Childhood ADHD ups obesity risk particularly for girls as per the findings of a study conducted at the Mayo Clinic Children’s Research Center.
Conducted by Doctor Seema Kumar, the study built on previous findings linking attention deficit hyperactivity disorder (ADHD) with an increased obesity risk. The research findings are published in the Mayo Clinic Proceedings.

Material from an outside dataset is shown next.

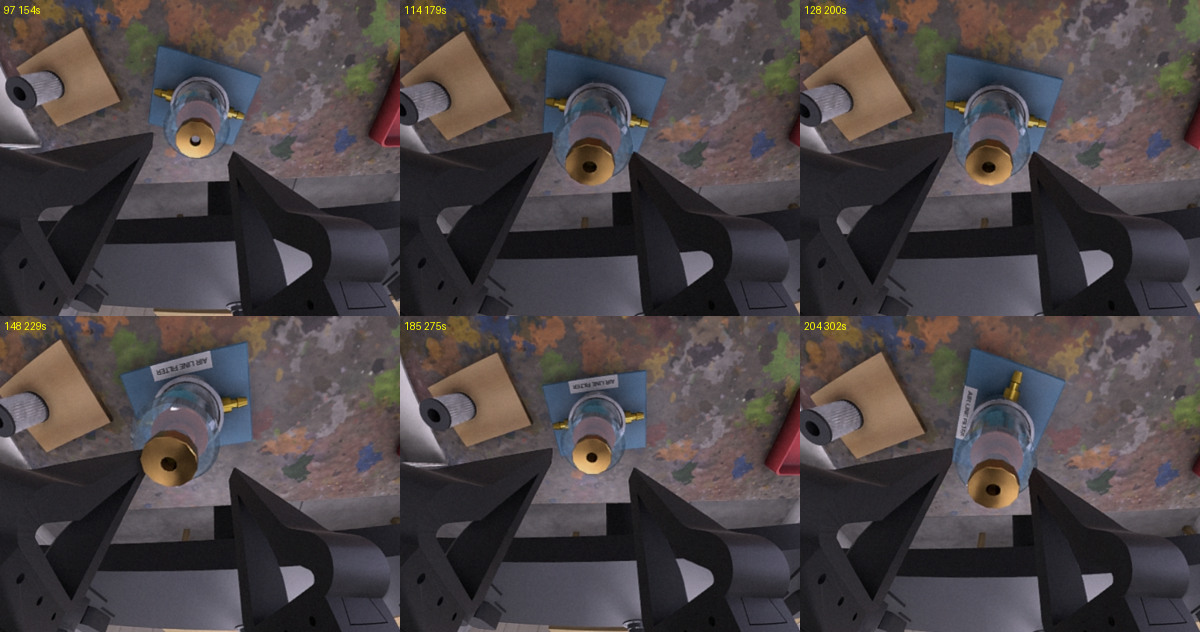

According to Doctor Kumar’s team findings, childhood ADHD is particularly risky for girls. This population segment showed a higher predisposition to obesity than their male counterparts. The long-term research analyzed weight gain for both girls and boys who were diagnosed with ADHD.
However, childhood ADHD is severely understudied and misunderstood with girls. It is either misdiagnosed or, in most cases, not diagnosed.
The study conducted at the Mayo Clinic Children’s Research Center looked at weight gain in relation to childhood ADHD in a population sample of the same birth cohort. Childhood ADHD ups obesity risk particularly for girls.
The study included 336 boys and girls born between 1976 and 2010 and diagnosed with ADHD. The control group included 665 boys and girls who were not diagnosed with ADHD. They were matched by sex and age. Doctor Kumar stated:
“Females with ADHD are at risk of developing obesity during adulthood, and stimulant medications used to treat ADHD do not appear to alter that risk”.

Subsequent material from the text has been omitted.